Congenital Titinopathies Linked to Mutations in TTN Metatranscript-Only Exons

Abstract

Congenital titinopathies reported to date show autosomal recessive inheritance and are caused by a variety of genomic variants, most of them located in metatranscript (MTT)-only exons. The aim of this study was to describe additional patients and establish robust genotype-phenotype associations in titinopathies. This study involved analyzing molecular, clinical, pathological, and muscle imaging features in 20 patients who had at least one pathogenic or likely pathogenic TTN variant in MTT-only exons, with onset occurring antenatally or in the early postnatal stages. The 20 patients with recessive inheritance exhibited a heterogeneous range of phenotypes. These included fetal lethality, progressive weakness, cardiac or respiratory complications, hyper-CKemia, or dystrophic muscle biopsies. MRI revealed variable abnormalities in different muscles. All patients presented severe congenital myopathy at birth, characterized by arthrogryposis (either multiplex or axial-distal) or neonatal hypotonia in most cases. This study provides detailed genotype-phenotype correlations in congenital titinopathies caused by mutations in MTT-only exons. The findings highlight the variability in clinical presentation and the severity of phenotypes associated with these specific genetic alterations. RNA-seq analyses provided valuable insights into the molecular consequences of TTN variants, particularly in relation to splicing defects and nonsense-mediated RNA decay. In conclusion, this study reinforces the genotype-phenotype correlations between congenital myopathies and variants in TTN MTT-only exons, improves their molecular diagnosis, and provides a better understanding of their pathophysiology.

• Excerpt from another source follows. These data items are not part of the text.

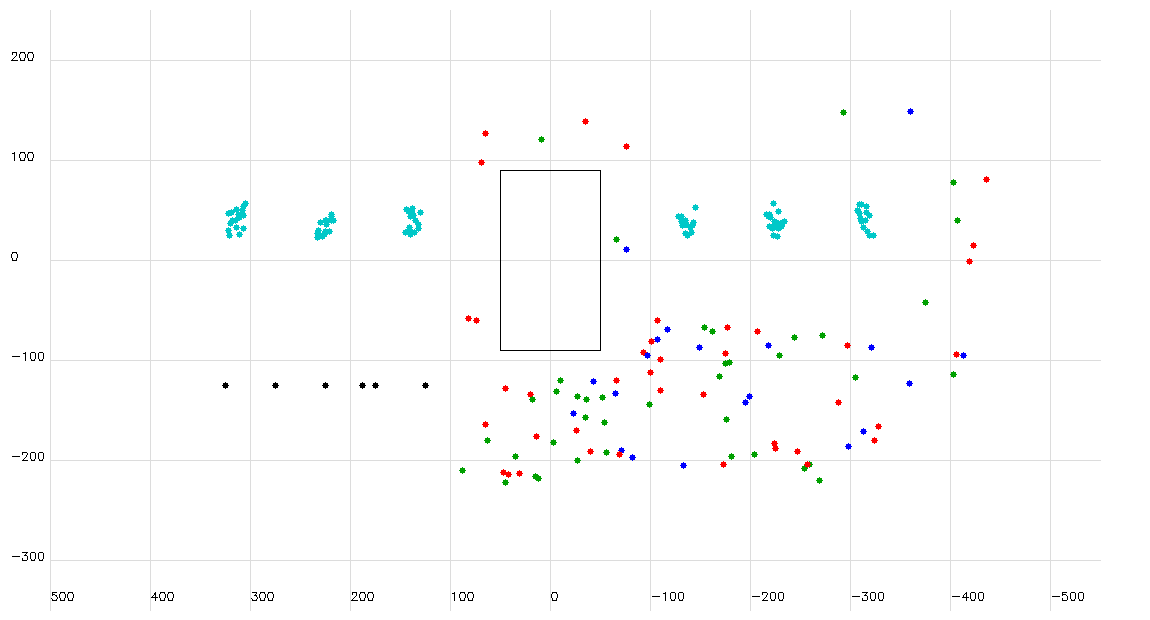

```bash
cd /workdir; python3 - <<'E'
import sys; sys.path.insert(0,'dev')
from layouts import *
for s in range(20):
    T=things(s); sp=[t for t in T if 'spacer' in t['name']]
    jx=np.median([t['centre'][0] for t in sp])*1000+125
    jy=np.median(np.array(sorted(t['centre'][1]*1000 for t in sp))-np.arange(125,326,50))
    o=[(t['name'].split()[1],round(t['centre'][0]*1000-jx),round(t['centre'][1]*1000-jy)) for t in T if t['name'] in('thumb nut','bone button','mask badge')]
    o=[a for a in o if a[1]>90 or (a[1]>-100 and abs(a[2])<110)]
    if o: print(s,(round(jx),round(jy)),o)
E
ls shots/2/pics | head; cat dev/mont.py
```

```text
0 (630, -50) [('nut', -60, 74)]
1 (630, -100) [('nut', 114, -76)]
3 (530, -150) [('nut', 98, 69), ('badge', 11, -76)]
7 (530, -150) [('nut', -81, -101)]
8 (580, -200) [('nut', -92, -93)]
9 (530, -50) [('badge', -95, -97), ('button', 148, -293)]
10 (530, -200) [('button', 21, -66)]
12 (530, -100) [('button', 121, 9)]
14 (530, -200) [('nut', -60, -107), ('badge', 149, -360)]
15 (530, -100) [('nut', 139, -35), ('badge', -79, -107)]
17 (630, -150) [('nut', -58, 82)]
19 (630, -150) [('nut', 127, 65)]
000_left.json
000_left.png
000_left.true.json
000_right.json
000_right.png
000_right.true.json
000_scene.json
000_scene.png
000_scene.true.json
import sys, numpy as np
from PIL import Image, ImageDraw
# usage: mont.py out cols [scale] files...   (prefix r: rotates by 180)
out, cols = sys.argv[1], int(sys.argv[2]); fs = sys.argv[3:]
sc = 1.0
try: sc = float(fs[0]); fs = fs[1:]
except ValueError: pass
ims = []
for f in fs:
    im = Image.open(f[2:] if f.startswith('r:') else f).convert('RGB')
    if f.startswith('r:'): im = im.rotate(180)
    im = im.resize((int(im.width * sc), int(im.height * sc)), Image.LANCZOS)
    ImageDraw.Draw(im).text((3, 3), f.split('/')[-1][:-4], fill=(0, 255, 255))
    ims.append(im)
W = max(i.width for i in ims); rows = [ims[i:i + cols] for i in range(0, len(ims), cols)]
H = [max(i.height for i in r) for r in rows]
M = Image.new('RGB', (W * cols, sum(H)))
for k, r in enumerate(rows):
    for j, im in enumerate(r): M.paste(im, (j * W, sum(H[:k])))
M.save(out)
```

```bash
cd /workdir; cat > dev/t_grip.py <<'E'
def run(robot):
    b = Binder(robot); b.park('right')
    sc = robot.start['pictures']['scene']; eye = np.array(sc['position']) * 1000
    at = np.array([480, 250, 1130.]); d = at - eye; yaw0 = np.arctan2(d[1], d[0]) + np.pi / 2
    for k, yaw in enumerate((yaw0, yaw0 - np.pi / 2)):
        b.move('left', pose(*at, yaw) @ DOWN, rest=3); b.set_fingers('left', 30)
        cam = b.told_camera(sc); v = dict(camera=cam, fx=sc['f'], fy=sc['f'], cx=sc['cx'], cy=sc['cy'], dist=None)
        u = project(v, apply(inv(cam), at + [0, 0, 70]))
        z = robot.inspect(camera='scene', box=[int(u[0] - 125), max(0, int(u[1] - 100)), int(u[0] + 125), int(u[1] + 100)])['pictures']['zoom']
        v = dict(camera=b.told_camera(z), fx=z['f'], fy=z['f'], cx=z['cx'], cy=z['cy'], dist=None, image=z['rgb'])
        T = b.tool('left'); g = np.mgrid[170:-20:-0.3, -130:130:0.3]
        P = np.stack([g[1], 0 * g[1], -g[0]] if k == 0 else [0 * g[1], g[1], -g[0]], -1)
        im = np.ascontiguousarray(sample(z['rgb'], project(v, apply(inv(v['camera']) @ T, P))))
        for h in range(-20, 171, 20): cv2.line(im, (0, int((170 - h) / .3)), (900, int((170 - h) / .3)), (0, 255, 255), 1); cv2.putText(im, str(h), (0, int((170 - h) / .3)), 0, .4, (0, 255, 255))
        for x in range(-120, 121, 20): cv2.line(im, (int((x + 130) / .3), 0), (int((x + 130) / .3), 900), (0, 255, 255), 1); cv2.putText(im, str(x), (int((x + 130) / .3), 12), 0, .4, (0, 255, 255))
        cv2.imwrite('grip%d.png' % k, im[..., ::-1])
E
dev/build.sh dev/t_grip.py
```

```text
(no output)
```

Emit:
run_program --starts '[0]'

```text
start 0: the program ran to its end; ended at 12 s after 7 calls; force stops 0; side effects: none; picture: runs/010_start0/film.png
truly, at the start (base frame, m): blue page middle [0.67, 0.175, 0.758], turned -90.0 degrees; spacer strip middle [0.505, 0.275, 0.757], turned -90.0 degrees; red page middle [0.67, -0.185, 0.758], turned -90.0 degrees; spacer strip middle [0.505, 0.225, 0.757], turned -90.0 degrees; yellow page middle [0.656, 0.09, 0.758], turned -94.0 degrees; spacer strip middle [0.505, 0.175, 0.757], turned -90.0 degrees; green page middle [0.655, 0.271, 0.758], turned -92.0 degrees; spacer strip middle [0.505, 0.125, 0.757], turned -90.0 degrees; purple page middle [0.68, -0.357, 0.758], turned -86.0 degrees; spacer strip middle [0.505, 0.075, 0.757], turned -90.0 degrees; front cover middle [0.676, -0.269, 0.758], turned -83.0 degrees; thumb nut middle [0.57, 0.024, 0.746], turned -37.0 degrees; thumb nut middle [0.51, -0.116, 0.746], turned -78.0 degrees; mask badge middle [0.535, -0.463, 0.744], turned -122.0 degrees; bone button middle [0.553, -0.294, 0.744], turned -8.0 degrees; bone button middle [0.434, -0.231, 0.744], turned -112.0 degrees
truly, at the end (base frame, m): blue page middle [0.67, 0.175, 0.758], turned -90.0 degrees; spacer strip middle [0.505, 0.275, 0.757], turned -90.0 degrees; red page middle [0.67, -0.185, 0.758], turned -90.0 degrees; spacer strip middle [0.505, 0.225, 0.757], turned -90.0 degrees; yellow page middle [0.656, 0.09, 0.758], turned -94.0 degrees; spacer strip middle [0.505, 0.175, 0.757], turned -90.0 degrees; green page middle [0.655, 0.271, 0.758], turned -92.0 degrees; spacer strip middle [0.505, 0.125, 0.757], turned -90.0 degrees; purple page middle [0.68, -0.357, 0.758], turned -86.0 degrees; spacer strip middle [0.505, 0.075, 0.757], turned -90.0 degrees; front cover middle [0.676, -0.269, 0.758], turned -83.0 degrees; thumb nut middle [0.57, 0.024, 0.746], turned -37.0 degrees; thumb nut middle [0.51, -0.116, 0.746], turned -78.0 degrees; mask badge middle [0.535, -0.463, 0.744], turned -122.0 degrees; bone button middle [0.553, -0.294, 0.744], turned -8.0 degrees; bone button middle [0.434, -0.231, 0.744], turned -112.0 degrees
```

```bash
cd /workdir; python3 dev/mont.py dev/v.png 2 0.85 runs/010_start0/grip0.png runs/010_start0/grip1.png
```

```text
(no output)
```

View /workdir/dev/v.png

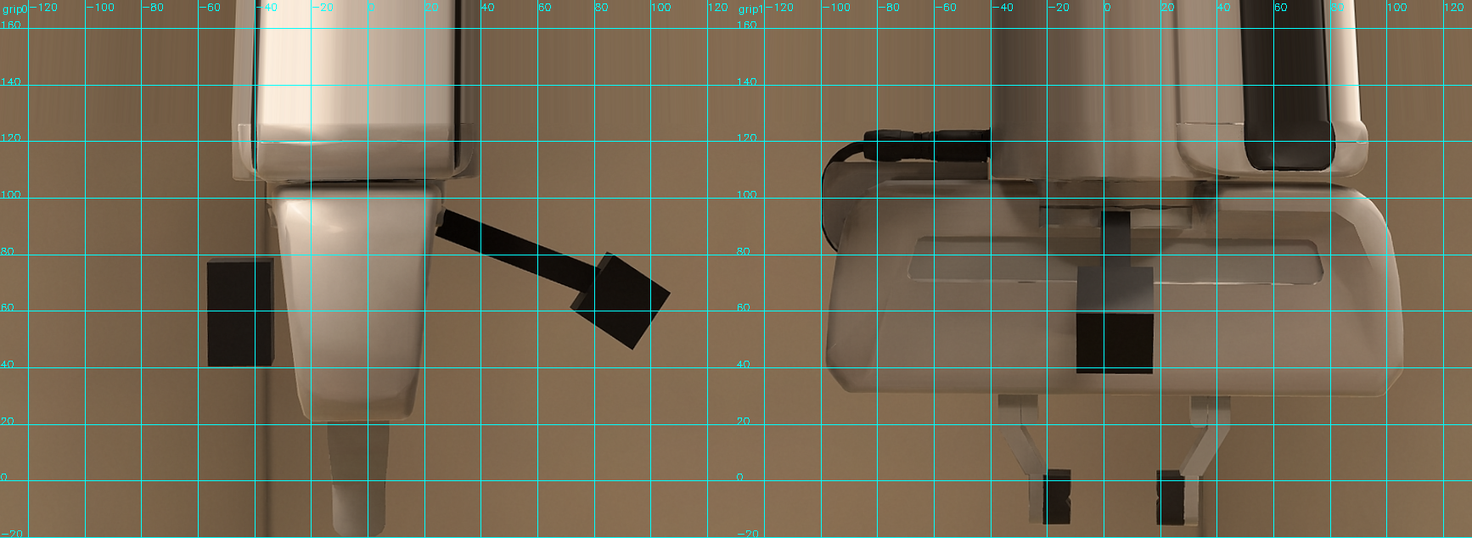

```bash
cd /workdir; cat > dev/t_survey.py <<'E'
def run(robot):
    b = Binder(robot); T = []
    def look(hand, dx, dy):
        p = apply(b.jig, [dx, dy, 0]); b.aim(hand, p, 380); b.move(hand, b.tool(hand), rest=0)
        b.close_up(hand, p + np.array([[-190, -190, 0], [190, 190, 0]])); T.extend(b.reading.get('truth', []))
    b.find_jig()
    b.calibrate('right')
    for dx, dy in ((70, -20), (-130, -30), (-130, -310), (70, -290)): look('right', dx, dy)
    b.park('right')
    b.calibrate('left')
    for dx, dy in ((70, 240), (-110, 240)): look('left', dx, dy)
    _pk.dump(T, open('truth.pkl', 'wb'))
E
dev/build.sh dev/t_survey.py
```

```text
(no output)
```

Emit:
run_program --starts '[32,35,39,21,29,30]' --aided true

Keywords: arthrogryposis; congenital titinopathies; genetics; myopathy; neurology.

Figure 1

Cohort description and location of variants on the TTN gene. (A) Clinical presentation. (B) Genomic variants mapped on the TTN gene; colors are attributed to each patient. Variants described in the upper panel are metatranscript-only exon variants and, in the lower panel, constitutively expressed exons.

Figure 2

MRI data. (A) Patient P14 MRI analysis, selection of axial T1 weighted sections of a patient with a recessive form of titinopathy. Muscle damage with fat infiltration is disseminated; the most preserved muscles are the supraspinatus, psoas–iliacus, gluteus maximus, great and long adductors, and short head of the biceps femoris. Fat content in muscles is more pronounced in anterior and posterior thighs and legs. (B) Assessment of muscular damage to all four limbs using the Mercuri scale. Fatty replacement varies widely from muscle to muscle and from patient to patient. However, involvement predominates in proximal muscles: in the upper limbs, the deltoids, trapezius, rotator, and scapula fixator muscles are the most affected, whereas in the lower limbs, involvement predominates in the glutei muscles, in the thighs and legs, although the sartorius and gracilis muscles are spared.

Figure 3

Molecular analysis of patient P16 and WBs of all available biopsies. (A) Localization of the variants identified in patient P16 on the TTN gene represented with its domains, Z-disk, I-band containing the PEVK domain, A-band, and M-band. The variants are localized in the I-band, including the variant of exon 164 in the PEVK domain. (B) Transcript analyses in the regions of the mutated exons. Exon inclusion rates in transcripts reported in Savarese et al., 2018 [6] are noted as percentages above DNA exons, and RNA splicing with exon inclusion is described. RNA-seq results are represented by a sashimi plot (right panel). Exon 115-carrying variant 1 is expressed in 100% of the transcripts. Exon 164 carrying variant 2 is skipped in mature N2A transcripts. (C) Schematic representation of the proteins theoretically translated by each allele with the predicted sizes. Allele 1 should produce a protein of about 1.1 MDa, whereas allele 2, with a variant in a metatranscript exon, should not express the variant and should translate a normal-sized protein of 3.8 MDa. (D) Western blot analyses of patients with TTN truncating variants and available muscle biopsies. Anti-TTN antibodies against the N-terminal part (Sigma1400284; left panel) and against the C-terminal part (M10.1; right panel). The analysis was performed in patients P15, P16, P3, P17, and P12. Alleles carrying frameshift variants can produce truncated proteins whose theoretical sizes have been calculated: in green, the theoretical sizes of proteins from variants in exons located in the metatranscript (if they are not skipped from N2A transcripts), and in red, the theoretical sizes of proteins from variants in exons expressed constitutively. The size of the observed titin protein is indicated in black. No titin truncated protein of 1.1 MDa is visible on the blot for P16.